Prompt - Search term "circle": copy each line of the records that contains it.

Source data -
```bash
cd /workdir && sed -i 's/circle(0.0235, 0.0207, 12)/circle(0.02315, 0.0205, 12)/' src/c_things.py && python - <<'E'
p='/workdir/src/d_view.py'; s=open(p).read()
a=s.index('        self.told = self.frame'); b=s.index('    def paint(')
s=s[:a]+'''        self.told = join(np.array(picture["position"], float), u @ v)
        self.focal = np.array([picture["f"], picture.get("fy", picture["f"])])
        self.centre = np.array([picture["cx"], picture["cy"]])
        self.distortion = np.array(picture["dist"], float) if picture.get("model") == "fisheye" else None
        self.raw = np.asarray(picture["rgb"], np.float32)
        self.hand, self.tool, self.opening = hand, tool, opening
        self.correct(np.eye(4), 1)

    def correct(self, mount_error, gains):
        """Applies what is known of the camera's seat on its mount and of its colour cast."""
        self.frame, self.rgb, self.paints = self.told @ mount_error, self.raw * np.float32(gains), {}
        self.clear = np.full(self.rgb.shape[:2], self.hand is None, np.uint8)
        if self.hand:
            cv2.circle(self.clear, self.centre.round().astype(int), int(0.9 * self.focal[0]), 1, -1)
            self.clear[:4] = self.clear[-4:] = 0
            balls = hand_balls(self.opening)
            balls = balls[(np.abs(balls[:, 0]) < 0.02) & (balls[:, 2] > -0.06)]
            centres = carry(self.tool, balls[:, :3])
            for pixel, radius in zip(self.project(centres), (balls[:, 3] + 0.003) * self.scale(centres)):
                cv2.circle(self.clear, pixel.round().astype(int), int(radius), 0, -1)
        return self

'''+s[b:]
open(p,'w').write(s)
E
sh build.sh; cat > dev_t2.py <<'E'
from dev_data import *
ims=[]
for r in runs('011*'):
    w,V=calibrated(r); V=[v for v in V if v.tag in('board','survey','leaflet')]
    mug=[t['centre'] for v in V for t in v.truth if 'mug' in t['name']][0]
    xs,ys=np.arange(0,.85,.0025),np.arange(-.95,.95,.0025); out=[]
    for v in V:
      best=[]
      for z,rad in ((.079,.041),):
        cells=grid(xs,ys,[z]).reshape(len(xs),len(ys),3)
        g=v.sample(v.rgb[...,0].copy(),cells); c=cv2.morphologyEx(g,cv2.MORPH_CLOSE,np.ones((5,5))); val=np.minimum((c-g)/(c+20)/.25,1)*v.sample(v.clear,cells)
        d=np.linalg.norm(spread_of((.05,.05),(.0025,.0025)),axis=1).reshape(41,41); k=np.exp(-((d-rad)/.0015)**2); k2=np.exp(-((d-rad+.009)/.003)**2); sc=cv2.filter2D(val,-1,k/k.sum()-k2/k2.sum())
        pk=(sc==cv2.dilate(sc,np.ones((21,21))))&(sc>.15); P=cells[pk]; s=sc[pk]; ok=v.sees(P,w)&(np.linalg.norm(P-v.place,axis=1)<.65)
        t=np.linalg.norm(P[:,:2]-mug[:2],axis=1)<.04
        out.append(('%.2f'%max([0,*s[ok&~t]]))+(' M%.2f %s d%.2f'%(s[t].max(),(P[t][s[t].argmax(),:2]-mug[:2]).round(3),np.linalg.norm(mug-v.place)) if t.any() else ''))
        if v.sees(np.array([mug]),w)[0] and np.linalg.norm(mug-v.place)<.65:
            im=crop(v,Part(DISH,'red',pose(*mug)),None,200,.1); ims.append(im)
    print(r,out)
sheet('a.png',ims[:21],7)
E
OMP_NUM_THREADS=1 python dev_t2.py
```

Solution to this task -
cd /workdir && sed -i 's/circle(0.0235, 0.0207, 12)/circle(0.02315, 0.0205, 12)/' src/c_things.py && python - <<'E'
            cv2.circle(self.clear, self.centre.round().astype(int), int(0.9 * self.focal[0]), 1, -1)
                cv2.circle(self.clear, pixel.round().astype(int), int(radius), 0, -1)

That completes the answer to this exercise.